Florida Estate Planning and Probate Law Blog focused on recent case law and planning ideas.


You have created a Revocable Trust (aka Revocable Living Trust) as a part of your estate plan and wonder what do you need to do next? The first, and most important thing, that you need to do is ensure that it is properly funded by transferring or assigning ownership of your assets and real property to the Trust. The benefit of properly funding your Trust is that you will not lose any control over or enjoyment of the assets. While you are handling the funding process it is important to recognize why you are doing it: Avoidance of Probate Proceedings. The most common reason individuals create a Revocable Trust is to avoid probate. Probate is the court-supervised transfer of assets from the estate of a deceased person to his or her beneficiaries. However, if all of the decedent’s assets are held in a Revocable Trust at his or her death, they are not subject to probate proceedings in either their state of domicile and any other in which they may own real property. The successor trustee can distribute the assets to each beneficiary without supervision by the court. Management During Incapacity and at Death. Should you become incapacitated the assets maintained in your Revocable Trust can be utilized by your successor trustee, without the necessity of guardianship court intervention, to handle your financial affairs.

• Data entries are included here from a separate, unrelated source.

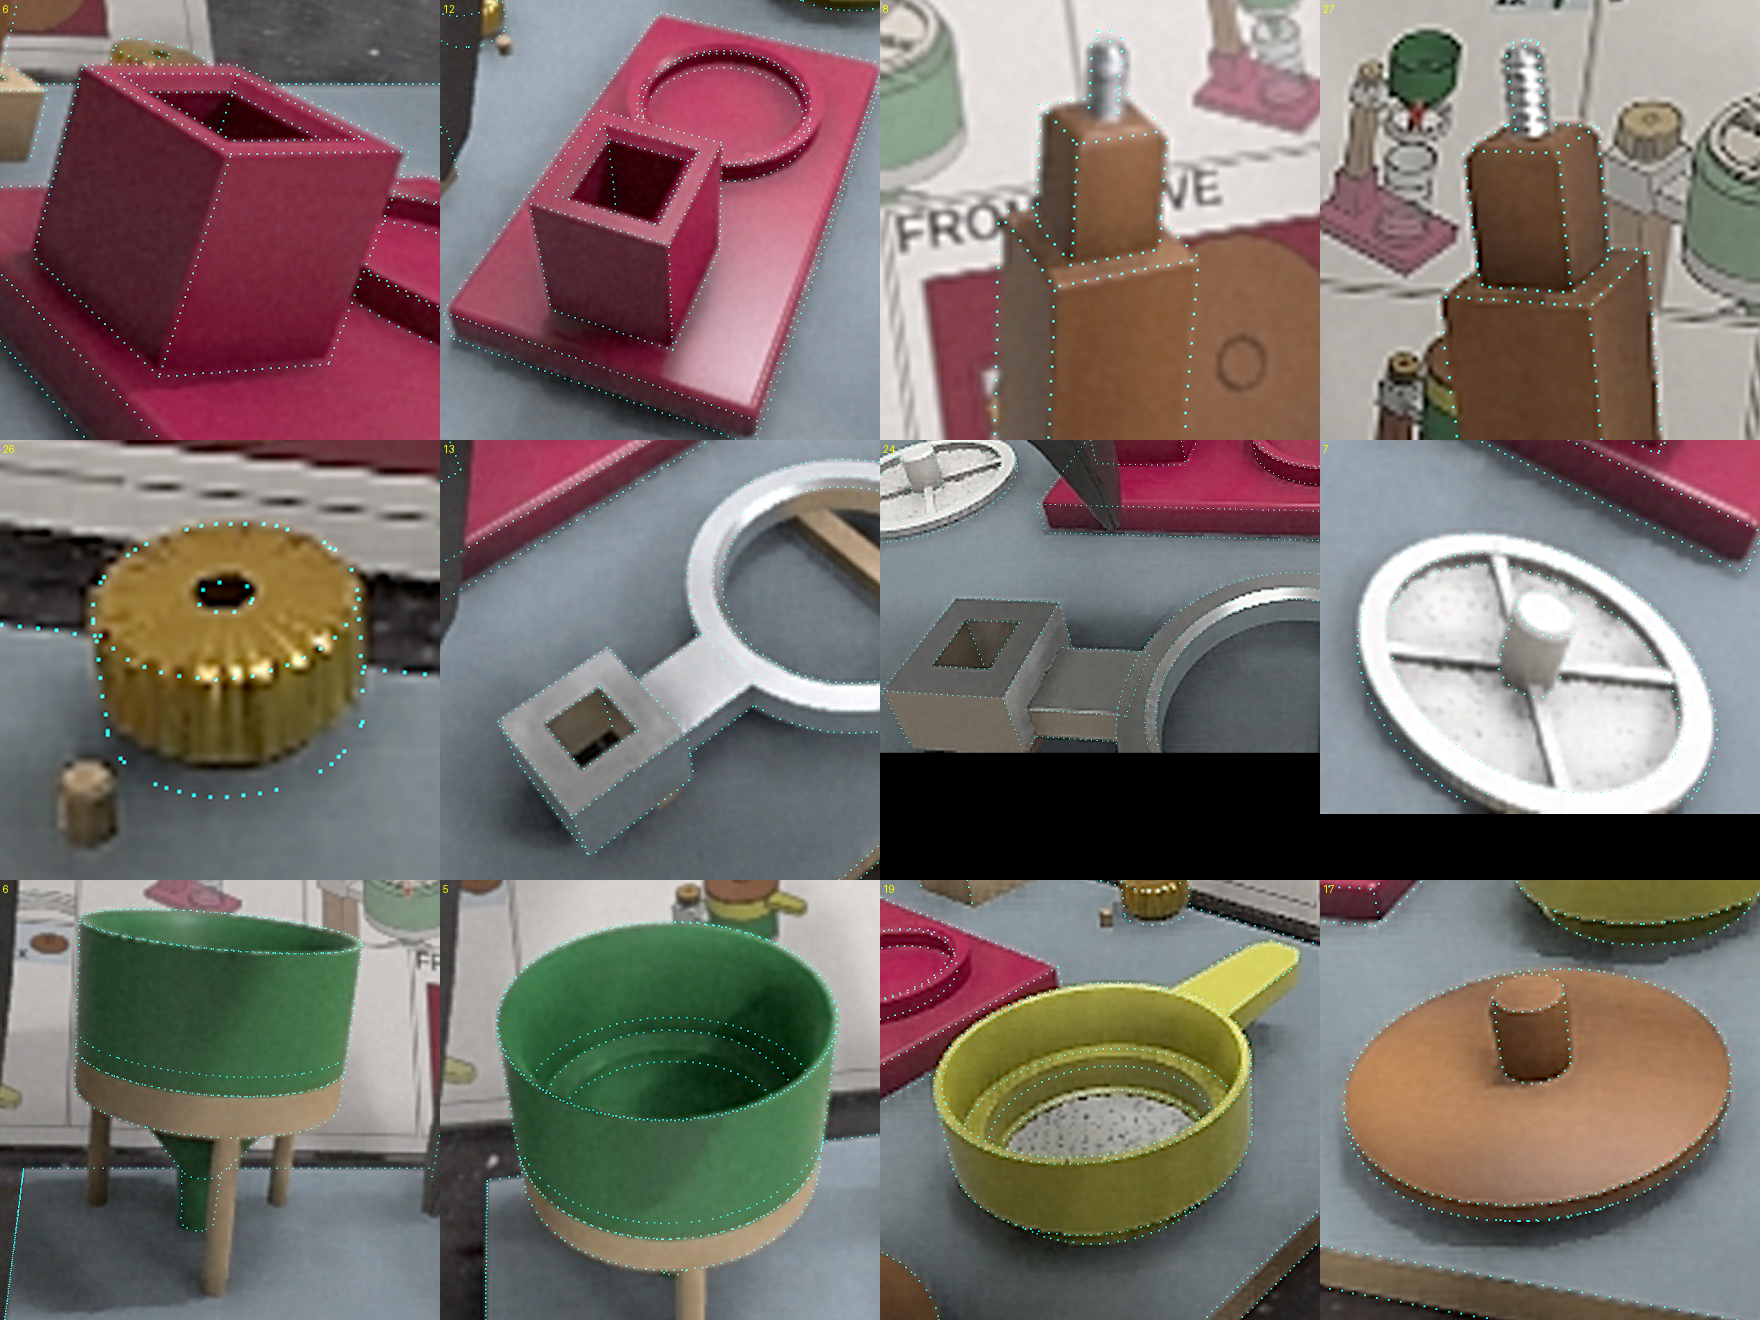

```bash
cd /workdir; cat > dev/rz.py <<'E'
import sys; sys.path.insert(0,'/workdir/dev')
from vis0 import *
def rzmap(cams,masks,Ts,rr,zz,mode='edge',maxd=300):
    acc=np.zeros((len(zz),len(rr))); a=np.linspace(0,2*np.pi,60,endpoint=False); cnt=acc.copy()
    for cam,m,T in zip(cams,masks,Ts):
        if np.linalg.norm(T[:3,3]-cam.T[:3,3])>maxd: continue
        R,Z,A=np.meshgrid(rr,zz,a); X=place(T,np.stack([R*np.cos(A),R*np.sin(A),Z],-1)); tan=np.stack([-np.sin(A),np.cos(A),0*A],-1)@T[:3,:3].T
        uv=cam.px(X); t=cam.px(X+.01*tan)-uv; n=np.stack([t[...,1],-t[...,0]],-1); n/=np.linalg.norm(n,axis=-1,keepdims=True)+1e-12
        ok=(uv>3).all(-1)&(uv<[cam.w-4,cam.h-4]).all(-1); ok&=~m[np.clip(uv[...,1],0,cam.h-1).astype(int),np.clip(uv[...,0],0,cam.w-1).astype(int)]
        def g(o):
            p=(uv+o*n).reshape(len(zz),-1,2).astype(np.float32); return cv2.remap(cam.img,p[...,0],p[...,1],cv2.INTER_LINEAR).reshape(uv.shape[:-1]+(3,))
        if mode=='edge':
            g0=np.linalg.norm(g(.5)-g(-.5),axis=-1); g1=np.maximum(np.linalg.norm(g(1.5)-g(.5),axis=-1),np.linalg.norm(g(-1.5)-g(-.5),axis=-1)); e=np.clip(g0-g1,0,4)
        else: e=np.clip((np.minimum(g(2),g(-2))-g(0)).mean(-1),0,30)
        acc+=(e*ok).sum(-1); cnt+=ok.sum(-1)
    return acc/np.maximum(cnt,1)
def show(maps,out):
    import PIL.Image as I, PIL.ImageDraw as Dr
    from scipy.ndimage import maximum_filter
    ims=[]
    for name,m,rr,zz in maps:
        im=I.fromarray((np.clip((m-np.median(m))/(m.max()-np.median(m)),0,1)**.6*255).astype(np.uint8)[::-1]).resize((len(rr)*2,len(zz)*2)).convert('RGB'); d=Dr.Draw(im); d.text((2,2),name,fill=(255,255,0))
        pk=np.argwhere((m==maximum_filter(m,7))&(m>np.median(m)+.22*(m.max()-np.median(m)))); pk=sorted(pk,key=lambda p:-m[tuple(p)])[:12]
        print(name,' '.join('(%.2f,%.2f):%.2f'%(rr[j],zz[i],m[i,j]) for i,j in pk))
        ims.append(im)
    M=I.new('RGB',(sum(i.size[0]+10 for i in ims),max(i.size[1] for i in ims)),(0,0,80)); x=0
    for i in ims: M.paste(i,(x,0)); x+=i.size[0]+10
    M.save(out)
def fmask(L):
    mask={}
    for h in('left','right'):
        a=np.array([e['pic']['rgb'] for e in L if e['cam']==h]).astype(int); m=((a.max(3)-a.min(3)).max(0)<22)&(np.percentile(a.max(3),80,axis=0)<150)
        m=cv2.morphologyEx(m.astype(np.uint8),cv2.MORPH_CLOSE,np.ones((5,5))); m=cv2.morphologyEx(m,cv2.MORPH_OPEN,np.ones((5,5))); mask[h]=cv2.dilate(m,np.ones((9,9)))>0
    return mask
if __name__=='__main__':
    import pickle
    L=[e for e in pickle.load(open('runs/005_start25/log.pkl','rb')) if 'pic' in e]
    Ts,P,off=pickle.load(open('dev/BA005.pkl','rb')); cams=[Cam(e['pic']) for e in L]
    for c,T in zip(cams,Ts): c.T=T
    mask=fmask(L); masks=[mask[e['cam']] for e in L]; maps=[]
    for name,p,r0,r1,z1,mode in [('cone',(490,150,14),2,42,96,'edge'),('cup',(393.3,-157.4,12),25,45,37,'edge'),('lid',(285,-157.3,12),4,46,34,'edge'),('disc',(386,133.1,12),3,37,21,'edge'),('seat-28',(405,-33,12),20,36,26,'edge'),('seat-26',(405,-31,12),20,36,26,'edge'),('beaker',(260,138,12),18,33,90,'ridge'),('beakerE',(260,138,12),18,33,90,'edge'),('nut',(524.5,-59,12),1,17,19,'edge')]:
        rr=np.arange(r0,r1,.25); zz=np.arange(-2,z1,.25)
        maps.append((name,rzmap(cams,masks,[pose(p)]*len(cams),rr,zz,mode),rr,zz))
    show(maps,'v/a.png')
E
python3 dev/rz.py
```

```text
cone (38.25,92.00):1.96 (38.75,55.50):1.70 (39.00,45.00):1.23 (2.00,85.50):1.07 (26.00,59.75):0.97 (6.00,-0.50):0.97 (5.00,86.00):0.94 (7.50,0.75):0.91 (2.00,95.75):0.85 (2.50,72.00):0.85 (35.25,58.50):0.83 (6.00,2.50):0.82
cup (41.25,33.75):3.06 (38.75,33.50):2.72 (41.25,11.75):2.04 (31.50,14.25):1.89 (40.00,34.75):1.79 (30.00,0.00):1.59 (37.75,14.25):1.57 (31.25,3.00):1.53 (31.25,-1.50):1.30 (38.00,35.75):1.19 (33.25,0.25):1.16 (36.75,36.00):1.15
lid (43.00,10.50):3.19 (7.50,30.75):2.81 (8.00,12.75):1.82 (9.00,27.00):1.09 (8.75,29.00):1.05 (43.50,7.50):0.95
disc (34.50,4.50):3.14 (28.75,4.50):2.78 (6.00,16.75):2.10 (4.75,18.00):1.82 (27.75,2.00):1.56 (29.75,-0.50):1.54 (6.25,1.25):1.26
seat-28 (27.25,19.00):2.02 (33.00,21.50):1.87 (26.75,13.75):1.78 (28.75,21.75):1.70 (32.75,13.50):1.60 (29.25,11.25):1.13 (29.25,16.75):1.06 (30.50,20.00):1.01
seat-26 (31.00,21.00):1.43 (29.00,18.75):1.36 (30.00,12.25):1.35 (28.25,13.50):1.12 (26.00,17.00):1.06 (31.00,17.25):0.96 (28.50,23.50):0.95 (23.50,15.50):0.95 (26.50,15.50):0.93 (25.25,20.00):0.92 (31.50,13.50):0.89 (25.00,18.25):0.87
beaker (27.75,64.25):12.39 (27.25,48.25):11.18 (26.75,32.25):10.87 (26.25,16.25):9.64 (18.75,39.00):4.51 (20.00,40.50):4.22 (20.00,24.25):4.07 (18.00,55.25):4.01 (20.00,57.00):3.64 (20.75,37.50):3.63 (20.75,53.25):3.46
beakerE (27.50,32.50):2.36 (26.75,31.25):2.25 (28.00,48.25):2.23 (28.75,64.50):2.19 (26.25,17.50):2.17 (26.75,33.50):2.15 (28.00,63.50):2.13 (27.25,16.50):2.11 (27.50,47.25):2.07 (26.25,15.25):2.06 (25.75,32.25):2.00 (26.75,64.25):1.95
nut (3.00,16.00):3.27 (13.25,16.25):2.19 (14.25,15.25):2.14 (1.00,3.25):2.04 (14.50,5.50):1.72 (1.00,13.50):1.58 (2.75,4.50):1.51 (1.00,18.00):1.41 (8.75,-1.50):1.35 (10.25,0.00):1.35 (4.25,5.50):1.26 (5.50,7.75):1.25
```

Similarly, upon your death, the assets can be seamlessly assumed by your successor Trustee, without the need to wait for probate proceedings, and distributed to your beneficiaries. Privacy and Confidentiality. Unlike a Last Will & Testament that will be filed with the probate court, a Revocable Trust is not a matter of public record. Information is reported privately to the beneficiaries and the public will have no access to this information. Every time a new asset is acquired or account opened by you it should be titled in the name of your Trust.